Okay, we don't know that, and I'm not the first person to buy into the 3/5 model and the #BanDivisions movement, but we now know that Jimbo has grabbed his pitchfork and joined Dan Mullen and the rest of us in the march.

For the uninitiated, the SEC could -- and should -- scrap divisions and move to a 3/5 model in which each school plays three permanent rivals annually and the remaining 10 schools are broken into groups of five, which each school then plays every other year.

In Texas A&M's case, the Aggies would get wannabe rival LSU, actual Southwest Conference rival Arkansas and former Big 12 bunk mate Missouri (let's be honest, the Tigers are on an island in the SEC and need friends). They would then play (for example) Florida, South Carolina, Ole Miss, Auburn and Kentucky in even years and Georgia, Tennessee, Vanderbilt, Alabama and Mississippi State in odd ones.

This solution keeps the conference schedule at eight games -- allowing most teams to continue playing seven home games and the league's middle class to line up two (or three, or four) guaranteed wins, which many of them view as necessary for bowl eligibility.

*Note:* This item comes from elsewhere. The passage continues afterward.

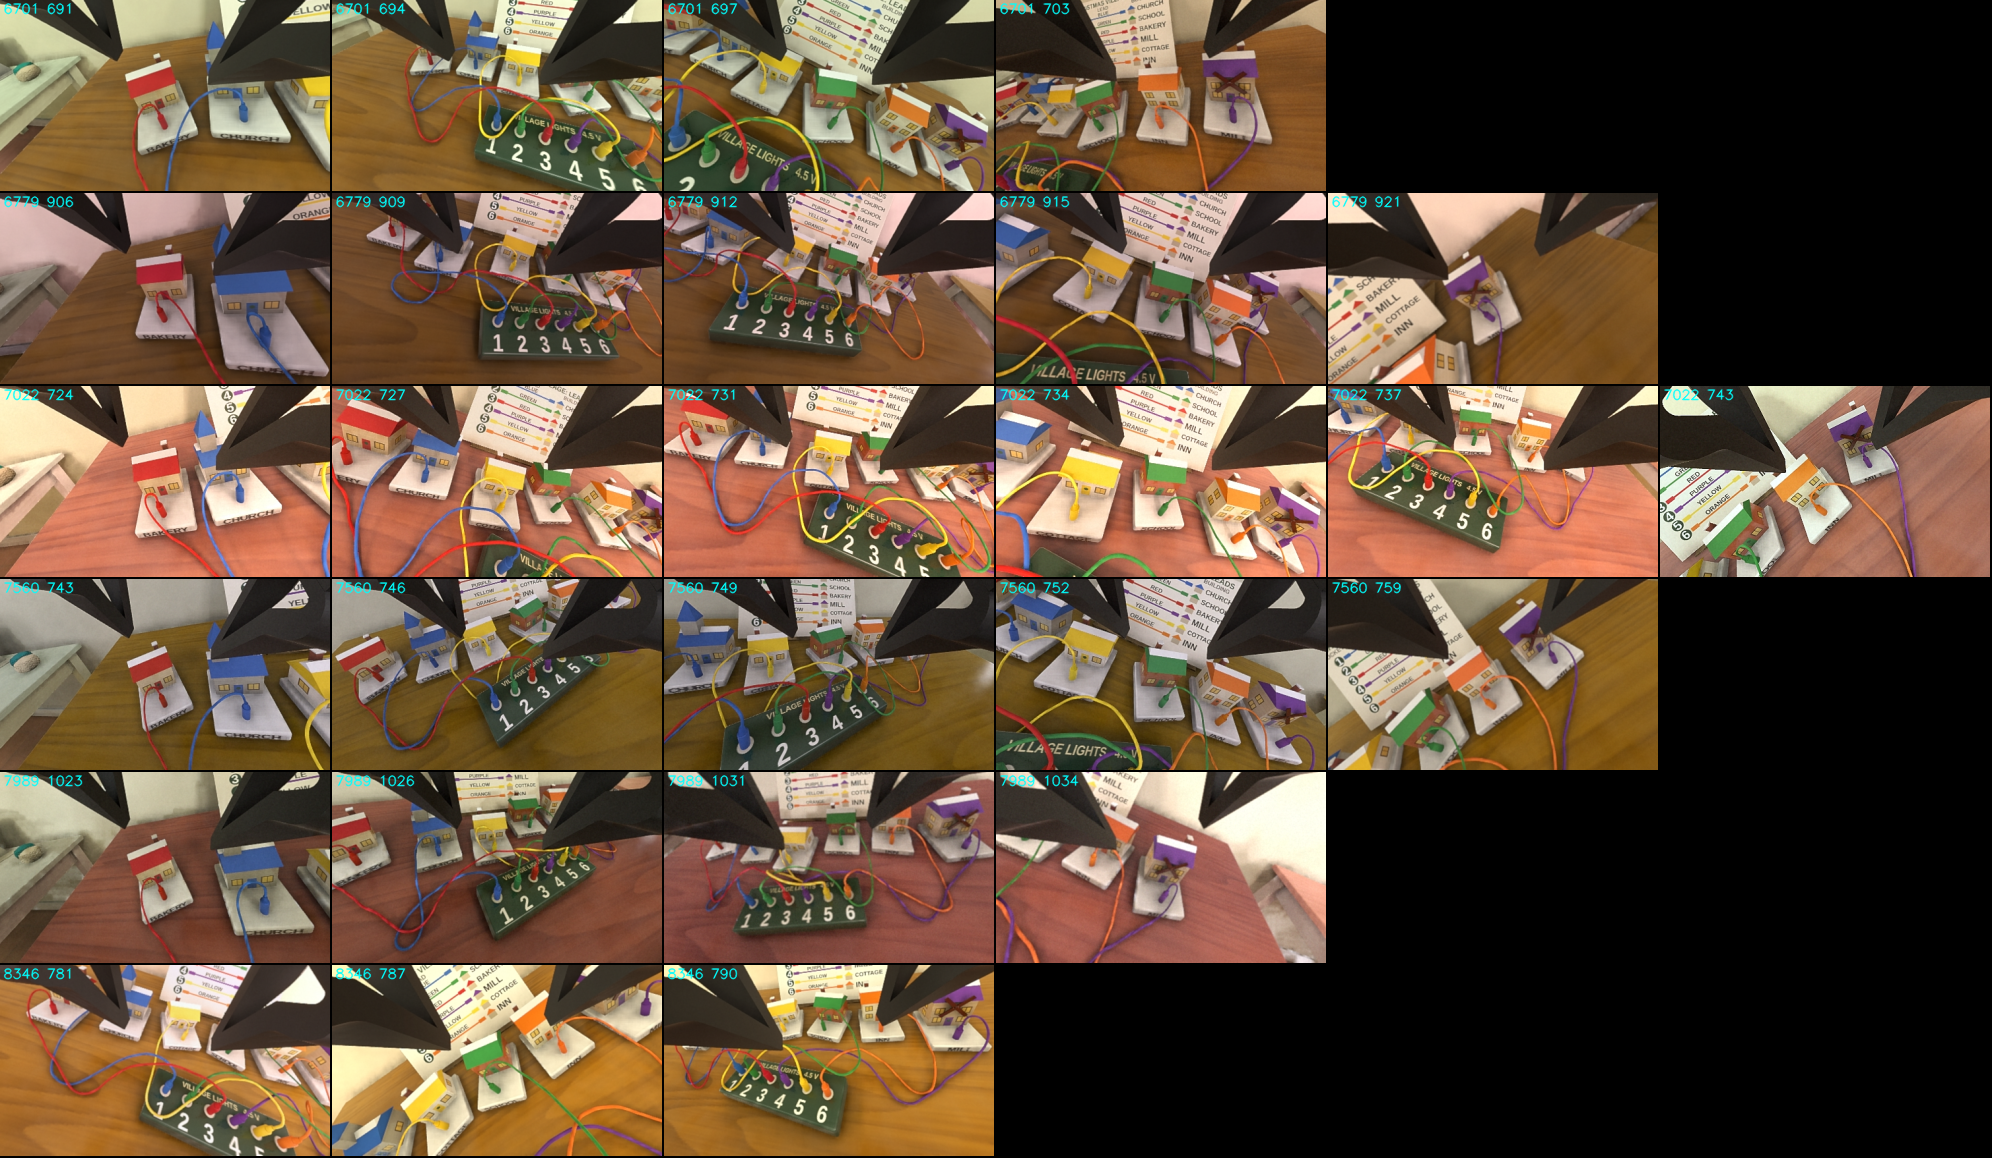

More importantly, it allows every SEC player to play in every SEC stadium within a 4-year career. It allows every SEC student to see every SEC opponent on their campus in the time it takes to earn a Bachelor's degree.

As opposed to know, when a Texas A&M freshman in 2012 could get her Bachelor's, Master's, Ph.D. and practically become the university president by the time Georgia actually steps on Kyle Field.

Of course, this is all just one offhand comment at the end of a press conference. This is far from confirmation. But it's something, and for those of us in the #BanDivisions movement, it's manna straight from the fingertips of the Almighty himself.